Wednesday, January 25, 2006

The Nature of Direct Economic Competition


The Robinson-Patman act states that “It shall be unlawful for any person engaged in commerce … to discriminate in price between different purchasers of commodities of like grade and quality, … where the effect of such discrimination may be substantially to lessen competition or tend to create a monopoly in any line of commerce, or to injure, destroy, or prevent competition with any person who either grants or knowingly receives the benefit of such discrimination, or with customers of either of them,” which the Court has read to proscribe “price discrimination only to the extent that it threatens to injure competition. Reeder-Simco takes part in reselling Volvo trucks via a competitive bidding system and brought an action under the law because it believed that, in attempting to reduce the number of resellers Volvo used, it offered better discounts to other resellers. Through this competitive bidding system a customer would select a set of resellers from whom to accept bids; the resellers would then contact their supplier to ascertain their discount rate; the resellers would bid, and the customer would select one, at which point the reseller would make the actual purchase. This case considers whether the Robinson-Patman act applies to such competition.

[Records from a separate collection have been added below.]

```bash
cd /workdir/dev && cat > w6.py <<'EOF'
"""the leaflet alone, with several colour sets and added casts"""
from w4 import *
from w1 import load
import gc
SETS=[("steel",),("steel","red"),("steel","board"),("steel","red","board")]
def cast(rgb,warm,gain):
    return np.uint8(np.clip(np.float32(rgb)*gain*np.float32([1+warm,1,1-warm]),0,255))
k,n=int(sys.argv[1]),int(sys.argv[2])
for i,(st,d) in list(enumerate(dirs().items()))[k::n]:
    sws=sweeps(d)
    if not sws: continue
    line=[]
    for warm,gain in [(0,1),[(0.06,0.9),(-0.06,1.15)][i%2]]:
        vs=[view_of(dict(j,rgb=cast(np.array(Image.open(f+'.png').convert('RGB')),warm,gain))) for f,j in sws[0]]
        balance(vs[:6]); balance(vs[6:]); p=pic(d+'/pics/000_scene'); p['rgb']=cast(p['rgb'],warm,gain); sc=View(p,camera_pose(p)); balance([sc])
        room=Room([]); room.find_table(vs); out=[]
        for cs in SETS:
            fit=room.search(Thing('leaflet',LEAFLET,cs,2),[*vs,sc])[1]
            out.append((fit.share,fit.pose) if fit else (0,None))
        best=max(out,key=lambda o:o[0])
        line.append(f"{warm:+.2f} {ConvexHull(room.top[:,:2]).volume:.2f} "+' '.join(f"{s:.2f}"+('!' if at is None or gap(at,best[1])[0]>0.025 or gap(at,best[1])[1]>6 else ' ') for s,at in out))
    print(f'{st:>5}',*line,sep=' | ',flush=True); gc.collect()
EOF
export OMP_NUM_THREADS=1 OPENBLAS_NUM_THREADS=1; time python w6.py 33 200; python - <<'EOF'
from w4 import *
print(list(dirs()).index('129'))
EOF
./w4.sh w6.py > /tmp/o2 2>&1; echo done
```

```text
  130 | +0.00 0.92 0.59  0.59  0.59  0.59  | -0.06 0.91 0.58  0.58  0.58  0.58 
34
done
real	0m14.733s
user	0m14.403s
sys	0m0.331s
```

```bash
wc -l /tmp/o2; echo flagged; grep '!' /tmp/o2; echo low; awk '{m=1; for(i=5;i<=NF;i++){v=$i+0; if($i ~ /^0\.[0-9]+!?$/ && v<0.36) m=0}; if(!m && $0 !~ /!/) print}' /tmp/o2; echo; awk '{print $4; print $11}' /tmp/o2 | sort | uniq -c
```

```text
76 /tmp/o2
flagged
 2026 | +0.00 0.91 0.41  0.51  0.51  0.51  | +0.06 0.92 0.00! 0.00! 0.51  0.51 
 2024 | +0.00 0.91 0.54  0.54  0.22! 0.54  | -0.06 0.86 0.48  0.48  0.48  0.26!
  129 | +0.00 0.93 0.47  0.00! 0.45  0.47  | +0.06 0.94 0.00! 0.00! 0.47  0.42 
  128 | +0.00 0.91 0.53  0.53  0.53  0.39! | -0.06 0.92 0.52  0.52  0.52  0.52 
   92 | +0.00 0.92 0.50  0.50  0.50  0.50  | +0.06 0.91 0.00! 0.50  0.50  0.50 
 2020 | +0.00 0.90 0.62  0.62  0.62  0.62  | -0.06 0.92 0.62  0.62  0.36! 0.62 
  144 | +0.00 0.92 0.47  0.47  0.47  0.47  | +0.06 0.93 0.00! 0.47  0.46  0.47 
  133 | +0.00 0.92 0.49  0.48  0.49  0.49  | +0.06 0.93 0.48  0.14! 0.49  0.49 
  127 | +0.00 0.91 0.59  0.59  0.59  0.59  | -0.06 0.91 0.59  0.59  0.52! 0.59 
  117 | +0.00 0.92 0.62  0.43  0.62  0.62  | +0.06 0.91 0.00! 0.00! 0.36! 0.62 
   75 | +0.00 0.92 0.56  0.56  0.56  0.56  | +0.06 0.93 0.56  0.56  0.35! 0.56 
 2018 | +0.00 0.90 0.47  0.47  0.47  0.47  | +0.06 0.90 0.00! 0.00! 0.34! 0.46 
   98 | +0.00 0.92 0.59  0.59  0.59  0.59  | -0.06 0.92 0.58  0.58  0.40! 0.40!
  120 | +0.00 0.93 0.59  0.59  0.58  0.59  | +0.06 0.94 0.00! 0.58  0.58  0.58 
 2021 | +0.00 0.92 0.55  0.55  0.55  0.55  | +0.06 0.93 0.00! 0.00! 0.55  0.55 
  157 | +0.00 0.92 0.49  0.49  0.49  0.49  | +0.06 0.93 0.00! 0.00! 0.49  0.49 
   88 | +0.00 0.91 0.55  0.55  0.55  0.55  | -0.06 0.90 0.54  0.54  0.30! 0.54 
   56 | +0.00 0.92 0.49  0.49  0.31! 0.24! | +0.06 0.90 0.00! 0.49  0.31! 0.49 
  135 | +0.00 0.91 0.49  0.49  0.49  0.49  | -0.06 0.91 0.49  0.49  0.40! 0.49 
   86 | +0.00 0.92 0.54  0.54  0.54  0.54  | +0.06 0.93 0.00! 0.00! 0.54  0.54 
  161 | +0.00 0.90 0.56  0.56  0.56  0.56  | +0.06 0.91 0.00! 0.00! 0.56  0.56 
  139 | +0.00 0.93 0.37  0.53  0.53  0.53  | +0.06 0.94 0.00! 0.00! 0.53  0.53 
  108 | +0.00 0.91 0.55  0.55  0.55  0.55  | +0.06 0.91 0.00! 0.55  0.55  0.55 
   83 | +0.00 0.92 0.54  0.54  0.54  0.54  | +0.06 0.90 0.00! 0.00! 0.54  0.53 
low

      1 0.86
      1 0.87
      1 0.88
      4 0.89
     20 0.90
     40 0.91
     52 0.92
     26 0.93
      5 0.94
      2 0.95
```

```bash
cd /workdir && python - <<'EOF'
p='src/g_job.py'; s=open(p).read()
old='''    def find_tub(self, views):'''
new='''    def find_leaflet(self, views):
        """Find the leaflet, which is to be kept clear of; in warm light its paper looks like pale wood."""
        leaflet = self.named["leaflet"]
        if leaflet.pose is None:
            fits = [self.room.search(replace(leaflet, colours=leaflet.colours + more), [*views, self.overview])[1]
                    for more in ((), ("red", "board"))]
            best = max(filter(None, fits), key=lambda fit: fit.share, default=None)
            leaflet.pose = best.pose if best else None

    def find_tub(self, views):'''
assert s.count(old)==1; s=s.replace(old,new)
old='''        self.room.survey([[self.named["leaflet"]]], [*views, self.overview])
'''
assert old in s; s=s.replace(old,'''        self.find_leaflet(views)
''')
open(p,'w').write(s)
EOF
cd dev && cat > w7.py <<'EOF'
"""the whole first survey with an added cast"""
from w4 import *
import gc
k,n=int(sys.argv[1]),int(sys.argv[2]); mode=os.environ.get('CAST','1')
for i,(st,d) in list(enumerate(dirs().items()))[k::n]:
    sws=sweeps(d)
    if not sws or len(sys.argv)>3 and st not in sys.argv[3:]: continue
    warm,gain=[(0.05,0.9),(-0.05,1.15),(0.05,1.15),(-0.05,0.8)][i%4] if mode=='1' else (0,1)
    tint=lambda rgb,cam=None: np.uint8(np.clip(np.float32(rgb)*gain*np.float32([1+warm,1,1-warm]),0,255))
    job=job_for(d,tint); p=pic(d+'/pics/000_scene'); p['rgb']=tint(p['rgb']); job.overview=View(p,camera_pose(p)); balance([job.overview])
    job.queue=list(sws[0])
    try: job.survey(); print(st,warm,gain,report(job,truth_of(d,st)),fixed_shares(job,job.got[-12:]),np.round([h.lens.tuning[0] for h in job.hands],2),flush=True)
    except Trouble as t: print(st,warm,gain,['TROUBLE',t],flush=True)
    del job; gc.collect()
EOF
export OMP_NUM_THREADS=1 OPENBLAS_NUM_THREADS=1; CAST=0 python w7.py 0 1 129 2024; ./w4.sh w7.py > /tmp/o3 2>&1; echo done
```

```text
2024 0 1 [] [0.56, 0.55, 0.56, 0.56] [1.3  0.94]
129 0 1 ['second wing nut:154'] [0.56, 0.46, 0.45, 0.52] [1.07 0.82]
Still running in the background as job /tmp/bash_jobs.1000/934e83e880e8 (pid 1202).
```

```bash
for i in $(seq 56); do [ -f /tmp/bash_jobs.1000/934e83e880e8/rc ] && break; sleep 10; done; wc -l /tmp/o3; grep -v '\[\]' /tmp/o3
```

The Court states that Reeder had to show “(1) the relevant Volvo truck sales were made in interstate commerce [to show the law falls under Congress’ enumerated powers]; (2) the trucks were of ‘like grade and quality’; (3) Volvo ‘discriminate[d] in price between’ Reeder and another purchaser of Volvo trucks; and (4) ‘the effect of such discrimination may be … to injure, destroy, or prevent competition’ to the advantage of a favored purchaser,” and later clarifies that the injury must be “substantial.” Parts 1 and 2 were stipulated. “Absent actual competition with a favored Volvo dealer, however, Reeder cannot establish the competitive injury required under the Act.” Volvo maintained a policy whereby if two resellers came into direct competition on the same contract they would both receive the same concession. For the sake of brevity the evidence can be summed up: Volvo offered better concessions to other resellers in the same geographic area in the hopes of reducing the number of resellers; Volvo followed their policy of offering the same concession when the resellers were in head-to-head competition; and Reeder could show a declining number of sales.

The argument boils down to a question about the concept of direct competition with the majority declaring that there was no actual competition where Reeder was not bidding on the same contract with another reseller, especially insisting that the customer’s selection of bidders limits the scope of competition, and the dissent claiming that competition exists between resellers for customers generally, even where there is no head-to-head competition. The Court leaves the question as to whether or not the law can apply to competitive bidding or special order purchases per se, and simply holds that competition to bid on contracts is not affected by price difference (since the price is not known until the bidding process begins), and “assuming the Act applies to the head-to-head transactions, Reeder did not establish that it was disfavored vis-à-vis other Volvo dealers in the rare instances in which they competed for the same sale – let alone that the alleged discrimination was substantial” (Reeder claims an actual loss of $30,000 gross profits.

The dissent argues that precedent defines competitors as “those who sell ‘in a single interstate retail market’” and that “nothing in the statute or in our precedent suggests that ‘competition’ is evaluated by a transaction-specific inquiry, and such an approach … requires us to ignore the fact that competition among truck dealers is a continuing war waged over time rather than a series of wholly discrete events.” Despite the statement of the majority that the Court does not decided whether the act applies to competitive bidding situations per se, it seems to have decided the question for all intents-and-purposes, namely, that it only applies to head-to-head competition.